Se a criação e fundação de um Estado judaico foi uma medida de sobrevivência num mundo sitiado, ela logo se tornou um pesadelo. O Estado de Israel não trouxe emancipação verdadeira aos judeus pois a sua existência é mantida às custas da negação da autodeterminação dos palestinos. As lideranças israelenses seguem promovendo um massacre contra palestinos e ainda ameaçam a vida de judeus e judias em todo o mundo. Israel representa hoje a maior fonte de insegurança para todos os judeus do planeta ao usar nossa identidade como fachada e justificativa para sua campanha de terror.

Por isso, defendemos e acreditamos que as palavras de Lula são de grande importância pois levantam questões relacionadas à urgência da ação, como um chamado definitivo dirigido a todos para agir diante do que ocorre em Gaza neste momento. Frente à incapacidade da ONU e de várias organizações internacionais em conter a violência perpetrada por Israel em Gaza, destaca-se a importância vital da postura demonstrada por líderes internacionais como Lula, que levantam suas vozes contra o que é já considerado por incontáveis especialistas como um genocídio contra o povo palestino.

As palavras têm poder. Se a forma como Lula se expressou na ocasião foi pouco cuidadosa — tropeçando justamente neste ninho de comparações forçadas — sua fala tem o objetivo de atingir a imaginação e provocar uma crise moral sobre Israel. O pedido de impeachment protocolado pelos deputados bolsonaristas é uma medida descabida, assim como as acusações de antissemitismo — cujo real objetivo é deslegitimar o governo e a diplomacia brasileira. Não acreditamos que judeus brasileiros estão em risco por causa de sua declaração.

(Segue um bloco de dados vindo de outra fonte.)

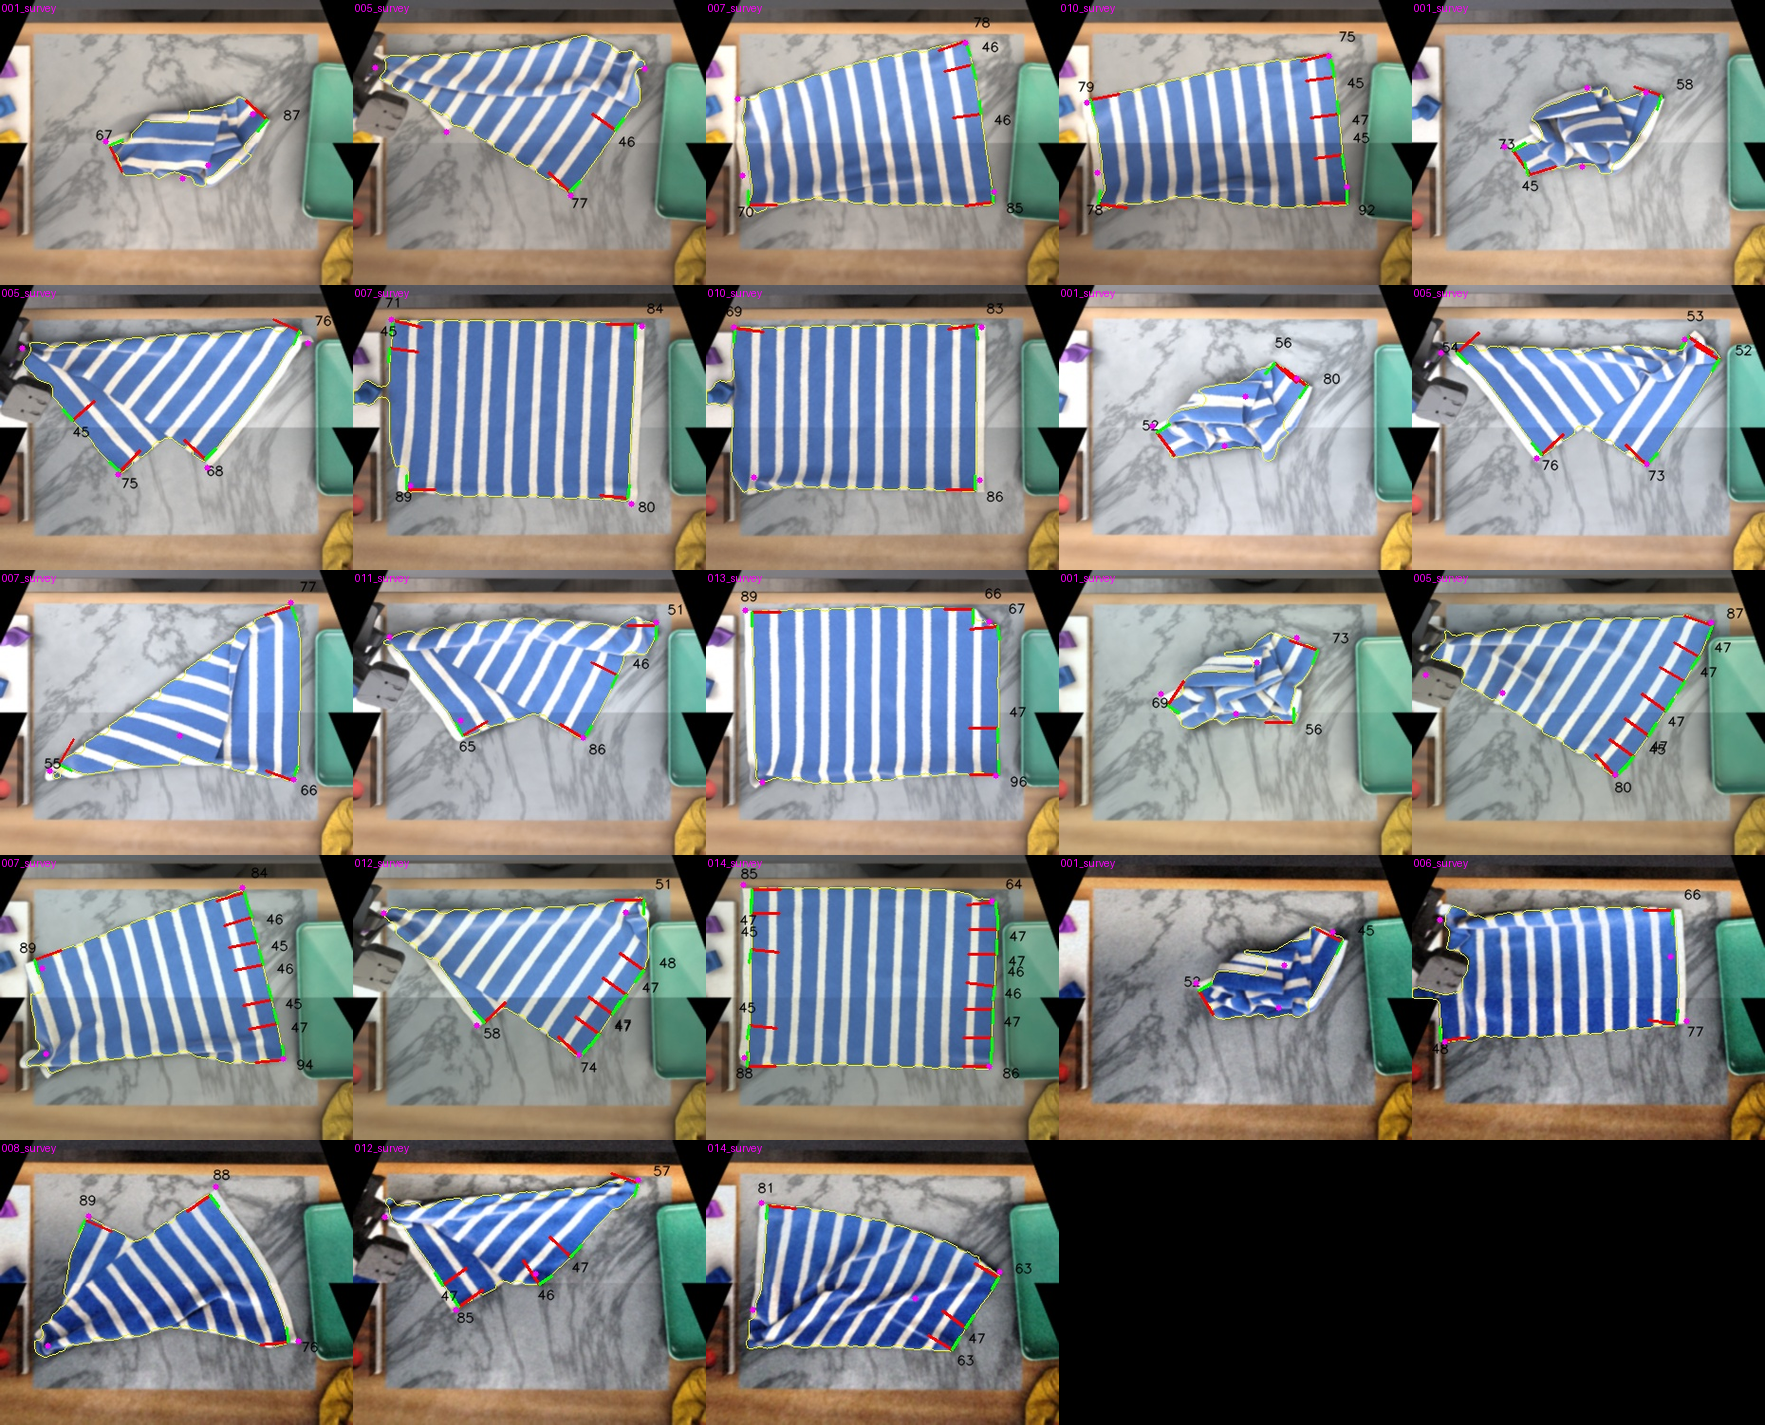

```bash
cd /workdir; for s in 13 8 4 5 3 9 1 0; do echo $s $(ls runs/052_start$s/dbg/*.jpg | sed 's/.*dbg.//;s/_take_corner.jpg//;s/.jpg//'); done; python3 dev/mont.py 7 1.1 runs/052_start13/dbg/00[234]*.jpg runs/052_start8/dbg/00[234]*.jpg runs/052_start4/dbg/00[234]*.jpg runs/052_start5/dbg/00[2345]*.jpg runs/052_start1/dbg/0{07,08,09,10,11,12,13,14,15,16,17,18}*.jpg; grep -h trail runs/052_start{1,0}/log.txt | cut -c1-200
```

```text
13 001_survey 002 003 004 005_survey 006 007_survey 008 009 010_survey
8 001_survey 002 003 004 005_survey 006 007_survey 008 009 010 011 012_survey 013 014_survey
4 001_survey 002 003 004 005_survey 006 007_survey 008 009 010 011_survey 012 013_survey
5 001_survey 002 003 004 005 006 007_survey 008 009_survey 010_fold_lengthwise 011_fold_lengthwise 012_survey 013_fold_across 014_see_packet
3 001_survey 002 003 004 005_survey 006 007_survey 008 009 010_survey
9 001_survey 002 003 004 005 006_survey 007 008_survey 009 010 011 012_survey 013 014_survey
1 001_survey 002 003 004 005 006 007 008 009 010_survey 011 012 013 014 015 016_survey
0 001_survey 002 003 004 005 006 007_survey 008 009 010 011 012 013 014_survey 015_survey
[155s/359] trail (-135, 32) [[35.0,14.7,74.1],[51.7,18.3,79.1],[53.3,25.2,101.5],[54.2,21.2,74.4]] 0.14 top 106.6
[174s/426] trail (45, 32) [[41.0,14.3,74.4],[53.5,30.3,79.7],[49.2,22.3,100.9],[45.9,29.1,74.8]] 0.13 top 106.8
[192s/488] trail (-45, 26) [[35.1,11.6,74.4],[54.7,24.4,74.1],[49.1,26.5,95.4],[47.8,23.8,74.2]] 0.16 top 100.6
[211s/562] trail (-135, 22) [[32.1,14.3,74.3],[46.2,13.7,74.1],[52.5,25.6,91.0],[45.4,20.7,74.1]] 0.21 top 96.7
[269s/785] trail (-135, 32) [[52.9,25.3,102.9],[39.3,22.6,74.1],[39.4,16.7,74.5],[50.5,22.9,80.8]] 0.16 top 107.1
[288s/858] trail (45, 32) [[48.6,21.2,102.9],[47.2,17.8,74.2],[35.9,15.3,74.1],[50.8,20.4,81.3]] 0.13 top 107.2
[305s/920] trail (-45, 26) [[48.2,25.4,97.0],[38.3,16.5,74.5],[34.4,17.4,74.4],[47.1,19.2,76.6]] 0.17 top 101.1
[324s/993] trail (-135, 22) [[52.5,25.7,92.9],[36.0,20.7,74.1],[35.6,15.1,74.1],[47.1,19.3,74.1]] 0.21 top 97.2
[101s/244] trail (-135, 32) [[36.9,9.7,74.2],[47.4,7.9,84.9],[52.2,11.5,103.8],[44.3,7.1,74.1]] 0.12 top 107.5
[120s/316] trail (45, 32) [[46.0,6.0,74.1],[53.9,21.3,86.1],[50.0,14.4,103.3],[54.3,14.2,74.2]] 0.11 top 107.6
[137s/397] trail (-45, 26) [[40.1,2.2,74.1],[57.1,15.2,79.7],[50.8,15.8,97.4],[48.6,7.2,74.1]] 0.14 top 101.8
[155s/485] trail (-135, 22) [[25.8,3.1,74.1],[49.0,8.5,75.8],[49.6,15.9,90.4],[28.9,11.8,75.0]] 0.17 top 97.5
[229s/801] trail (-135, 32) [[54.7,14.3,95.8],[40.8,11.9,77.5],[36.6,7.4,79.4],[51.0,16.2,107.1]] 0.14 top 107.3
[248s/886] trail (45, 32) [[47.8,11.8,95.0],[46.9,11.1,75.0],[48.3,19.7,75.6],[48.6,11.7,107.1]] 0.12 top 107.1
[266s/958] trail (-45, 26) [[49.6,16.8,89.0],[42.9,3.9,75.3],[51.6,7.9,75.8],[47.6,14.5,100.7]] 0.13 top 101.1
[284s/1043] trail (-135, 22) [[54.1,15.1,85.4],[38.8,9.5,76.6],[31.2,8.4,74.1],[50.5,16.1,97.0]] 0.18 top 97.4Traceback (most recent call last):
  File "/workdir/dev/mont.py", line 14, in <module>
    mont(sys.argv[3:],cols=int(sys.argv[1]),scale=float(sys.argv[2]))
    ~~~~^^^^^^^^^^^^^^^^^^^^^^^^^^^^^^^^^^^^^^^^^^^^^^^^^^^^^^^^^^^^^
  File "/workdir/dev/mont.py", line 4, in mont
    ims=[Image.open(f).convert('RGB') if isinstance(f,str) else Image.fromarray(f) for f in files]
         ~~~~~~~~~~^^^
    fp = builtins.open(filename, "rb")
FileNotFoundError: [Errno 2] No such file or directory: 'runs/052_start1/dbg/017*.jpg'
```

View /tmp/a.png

Apoiamos as colocações do presidente Lula e cobramos que a radicalidade de suas palavras seja colocada em prática. Seria um gesto diplomático de relevância gigantesca romper todas as relações entre o estado brasileiro e Israel, em especial as relações militares que também fortalecem a barbárie em terras brasileiras, com a compra de armas e tecnologias de controle social que são usadas para atingir a vida do povo negro nas favelas. Convocar o embaixador brasileiro em Tel Aviv foi um passo ainda insuficiente nessa direção.

Por fim, convidamos a todas e todos, mas principalmente ao governo brasileiro a atender as demandas do movimento internacional de Boicote, Desinvestimento e Sanções (BDS), liderado pelas bases da sociedade civil palestina. O povo palestino tem pressa e nossas ações têm poder.”